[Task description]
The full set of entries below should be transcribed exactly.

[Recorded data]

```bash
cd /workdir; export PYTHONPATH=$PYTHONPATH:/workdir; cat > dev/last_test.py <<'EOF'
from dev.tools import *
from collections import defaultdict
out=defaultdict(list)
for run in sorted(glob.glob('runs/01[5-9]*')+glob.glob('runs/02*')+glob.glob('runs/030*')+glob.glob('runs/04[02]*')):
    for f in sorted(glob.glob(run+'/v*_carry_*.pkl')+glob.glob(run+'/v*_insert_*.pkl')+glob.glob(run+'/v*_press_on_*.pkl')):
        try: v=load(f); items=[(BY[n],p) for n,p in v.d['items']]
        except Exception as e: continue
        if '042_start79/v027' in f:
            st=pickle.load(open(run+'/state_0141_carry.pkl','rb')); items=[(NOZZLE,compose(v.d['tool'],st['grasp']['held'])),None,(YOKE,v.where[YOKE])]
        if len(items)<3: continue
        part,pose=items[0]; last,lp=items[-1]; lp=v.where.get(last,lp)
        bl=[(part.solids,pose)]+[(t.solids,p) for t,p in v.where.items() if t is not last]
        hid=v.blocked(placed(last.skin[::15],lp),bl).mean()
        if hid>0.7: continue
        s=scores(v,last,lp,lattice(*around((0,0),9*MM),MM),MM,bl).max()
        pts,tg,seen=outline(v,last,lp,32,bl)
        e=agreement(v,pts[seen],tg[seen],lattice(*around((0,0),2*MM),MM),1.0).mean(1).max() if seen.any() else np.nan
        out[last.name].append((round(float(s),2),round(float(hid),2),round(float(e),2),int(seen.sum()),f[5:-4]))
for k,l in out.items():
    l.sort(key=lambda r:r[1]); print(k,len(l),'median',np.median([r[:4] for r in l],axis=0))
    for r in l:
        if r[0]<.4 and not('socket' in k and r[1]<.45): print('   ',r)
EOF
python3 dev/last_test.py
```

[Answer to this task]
```bash
cd /workdir; export PYTHONPATH=$PYTHONPATH:/workdir; cat > dev/last_test.py <<'EOF'
from dev.tools import *
from collections import defaultdict
out=defaultdict(list)
for run in sorted(glob.glob('runs/01[5-9]*')+glob.glob('runs/02*')+glob.glob('runs/030*')+glob.glob('runs/04[02]*')):
    for f in sorted(glob.glob(run+'/v*_carry_*.pkl')+glob.glob(run+'/v*_insert_*.pkl')+glob.glob(run+'/v*_press_on_*.pkl')):
        try: v=load(f); items=[(BY[n],p) for n,p in v.d['items']]
        except Exception as e: continue
        if '042_start79/v027' in f:
            st=pickle.load(open(run+'/state_0141_carry.pkl','rb')); items=[(NOZZLE,compose(v.d['tool'],st['grasp']['held'])),None,(YOKE,v.where[YOKE])]
        if len(items)<3: continue
        part,pose=items[0]; last,lp=items[-1]; lp=v.where.get(last,lp)
        bl=[(part.solids,pose)]+[(t.solids,p) for t,p in v.where.items() if t is not last]
        hid=v.blocked(placed(last.skin[::15],lp),bl).mean()
        if hid>0.7: continue
        s=scores(v,last,lp,lattice(*around((0,0),9*MM),MM),MM,bl).max()
        pts,tg,seen=outline(v,last,lp,32,bl)
        e=agreement(v,pts[seen],tg[seen],lattice(*around((0,0),2*MM),MM),1.0).mean(1).max() if seen.any() else np.nan
        out[last.name].append((round(float(s),2),round(float(hid),2),round(float(e),2),int(seen.sum()),f[5:-4]))
for k,l in out.items():
    l.sort(key=lambda r:r[1]); print(k,len(l),'median',np.median([r[:4] for r in l],axis=0))
    for r in l:
        if r[0]<.4 and not('socket' in k and r[1]<.45): print('   ',r)
EOF
python3 dev/last_test.py
```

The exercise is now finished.